Saturday, January 20, 2018

Making Some Changes to Food and Exercise Plan


Yes. This. This is exactly what I think happened.

I took a plan that was working for me for six months and changed it assuming that would be better. Instead it made things worse so I am editing the plan and returning to what worked.

First... food. I'm going back to a higher carb level but instead of going up to 48 total carbs I'm going to set it at 40 total carbs (so 20's and maybe low 30's sometimes for net). I'm also lowering calories (except when I work out).

I'm also fully cutting out the Power Crunch bars after seeing the ingredients yesterday. I have issues with two of the sugars that are in them and this could explain why I suddenly started craving carbs after having a bar after not having them for a while and why my weight loss may have stalled before Christmas.

I'm going to work very hard on having the majority of the added carbs come from veggies and berries and really focus on a healthier menu.
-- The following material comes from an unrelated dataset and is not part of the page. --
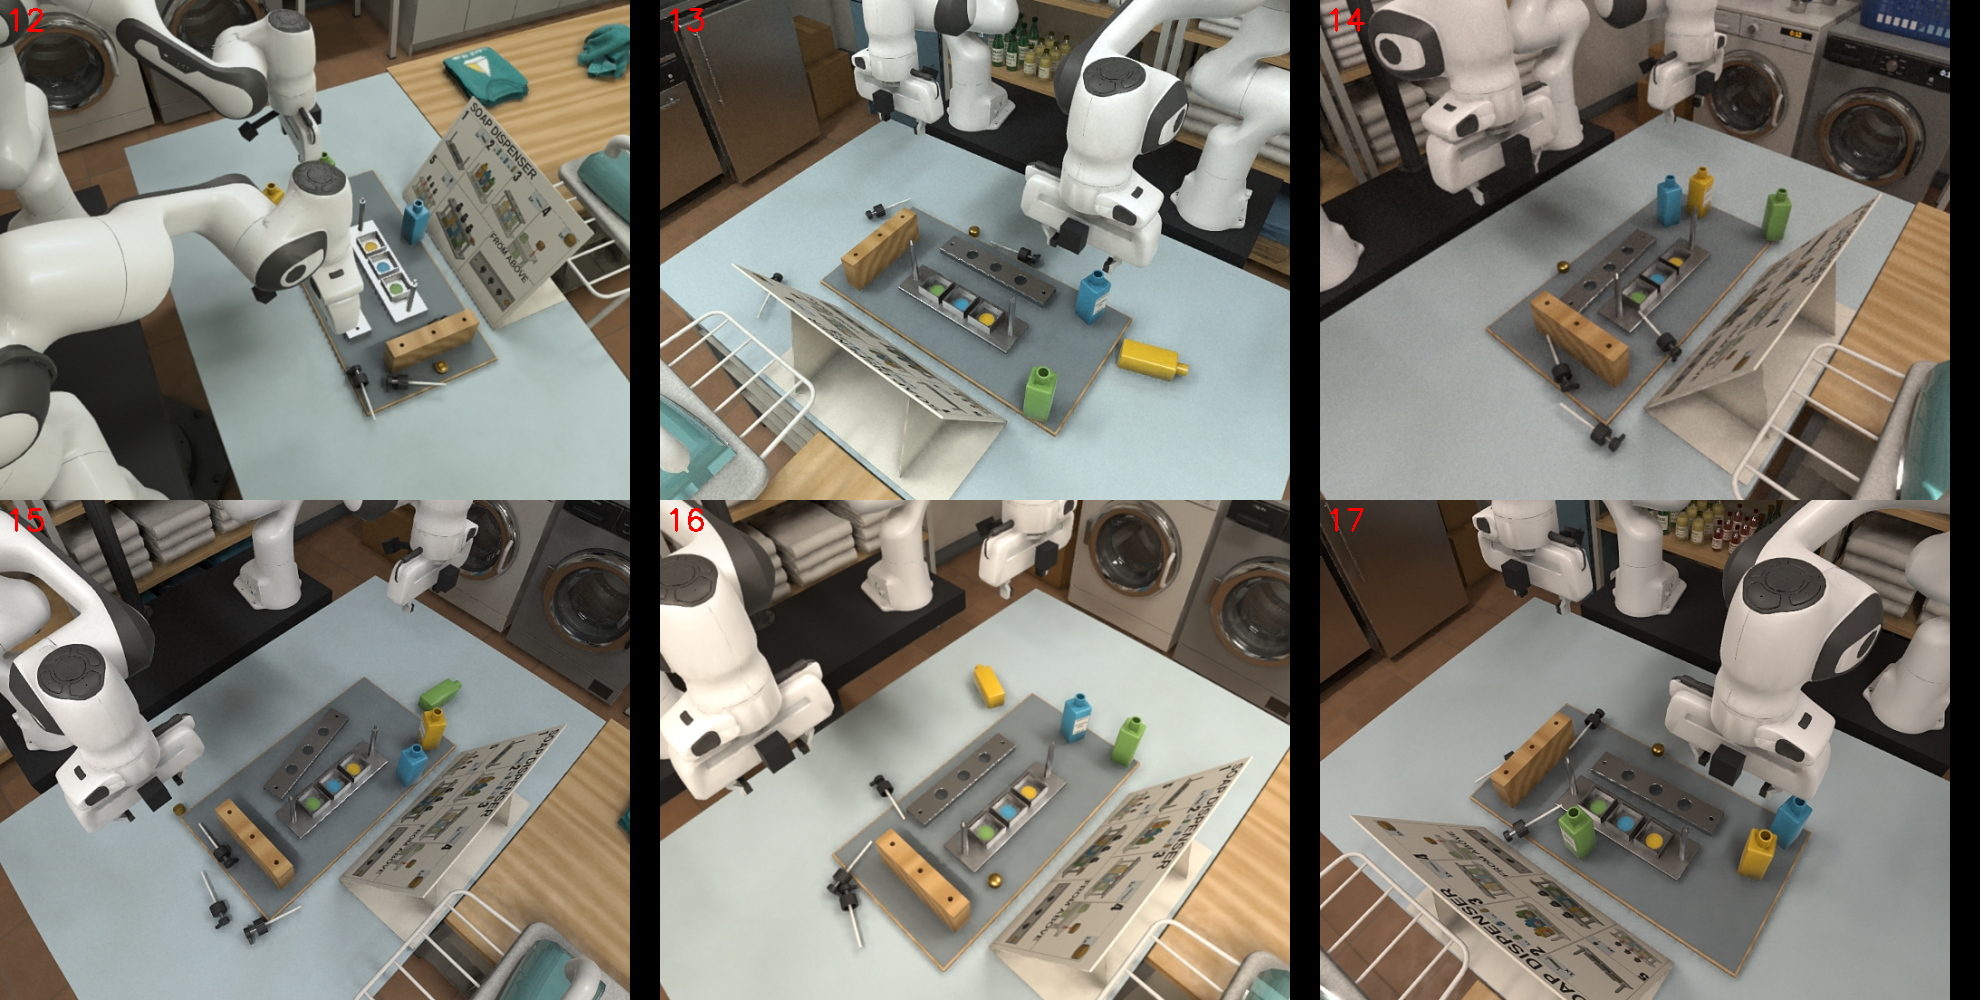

As for exercise, I'm going back to my Push/Pull/Legs/Abs A-G plan instead of Lauren Gleisberg plan. I love her plan but my back is not handling it well at all so I'm going back to what I know my back can take. Eventually I'd like to try Lauren's plan again but for now it's being set aside.

I had a higher carb day today to try and deal with not feeling well (NOT a binge but not keto either) but as of tomorrow I know I need to return to no "cheating" and no "off plan days" and NOT plan on having any for incoming holidays (like out Easter). It's just not worth it to me.

I'm sure things will take a while to get back to where they should be but I think going back to what has worked so well for me before is the best thing that I can do right now.